Creamy Smoky Beef And Potato Soup (Printer-Friendly)

Rich, hearty soup with tender beef and creamy potatoes in a smoky broth. Ready in 1 hour.

# What You'll Need:

→ Meats

01 - 14 oz beef chuck or stewing beef, cut into 1/2-inch cubes
02 - 2 slices smoked bacon, diced

→ Vegetables

03 - 1 lb potatoes, peeled and diced
04 - 1 medium onion, finely chopped
05 - 2 cloves garlic, minced
06 - 2 carrots, diced
07 - 2 celery stalks, diced

→ Dairy

08 - 1 cup heavy cream
09 - 2 tbsp unsalted butter

→ Liquids

10 - 4 cups beef broth
11 - 1/2 cup whole milk

→ Spices & Seasonings

12 - 1 tsp smoked paprika
13 - 1/2 tsp dried thyme
14 - 1/2 tsp freshly ground black pepper
15 - 1/2 tsp salt, or to taste

→ Garnish

16 - 2 tbsp chopped fresh parsley
17 - Extra black pepper, to taste

# How to Make It:

01 - In a large pot or Dutch oven, cook the diced smoked bacon over medium heat until crispy. Remove the bacon with a slotted spoon and set aside, leaving the rendered fat in the pot.
02 - Add the beef cubes to the bacon fat in the pot. Sear until browned on all sides, about 4 to 5 minutes. Remove the beef and set aside with the cooked bacon.
03 - Melt the butter in the same pot. Add the onion, garlic, carrots, and celery. Sauté until the vegetables are softened, about 5 minutes.
04 - Stir in the diced potatoes, smoked paprika, dried thyme, salt, and black pepper. Cook for 2 minutes to toast the spices and coat the vegetables evenly.
05 - Return the seared beef and crispy bacon to the pot. Pour in the beef broth and stir to combine.
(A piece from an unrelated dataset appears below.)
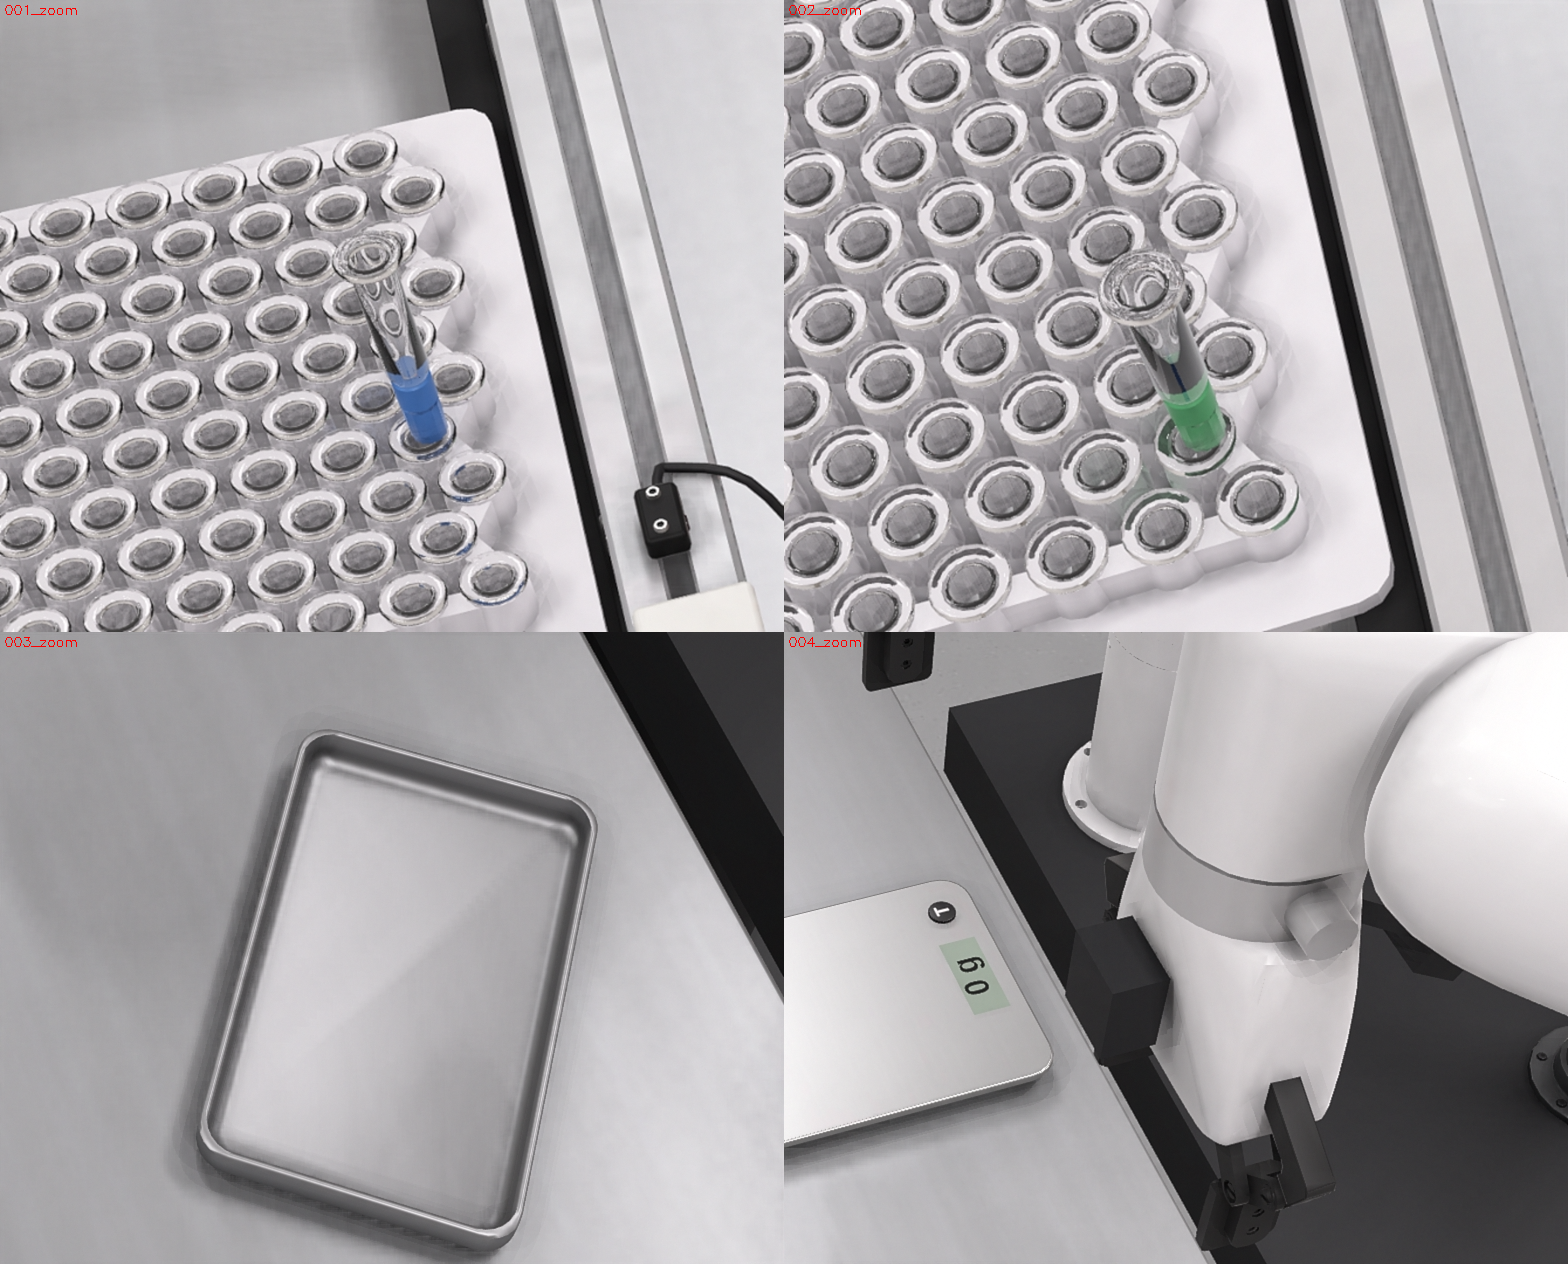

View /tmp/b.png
Bring to a boil, then reduce the heat to low and simmer for 25 minutes, or until the beef and potatoes are fork-tender.
06 - Stir in the heavy cream and whole milk. Simmer uncovered for an additional 10 minutes, stirring occasionally, until the soup is creamy and slightly thickened.
07 - Taste the soup and adjust the salt and pepper as needed to your preference.
08 - Ladle the hot soup into bowls. Garnish with chopped fresh parsley and an extra pinch of freshly ground black pepper.

# Expert Advice:

01 -
  • The smoky depth from bacon and paprika makes this taste like it simmered all day, not just an hour.
  • It is genuinely gluten free without tasting like you sacrificed anything at all.
  • Leftovers thicken overnight into something even more incredible for lunch the next day.
02 -
  • If you add the cream while the soup is at a hard boil it can break and look curdled, so always drop the heat to low first.
  • Mashing a handful of the cooked potatoes against the side of the pot before adding dairy gives you a naturally thicker soup without any flour.
03 -
  • Let the beef sit in the pot without stirring for at least two minutes per side because the brown crust is where all the deep flavor lives.
  • Deglaze the pot with a tablespoon of the broth after searing the beef to lift every caramelized bit off the bottom before you add the vegetables.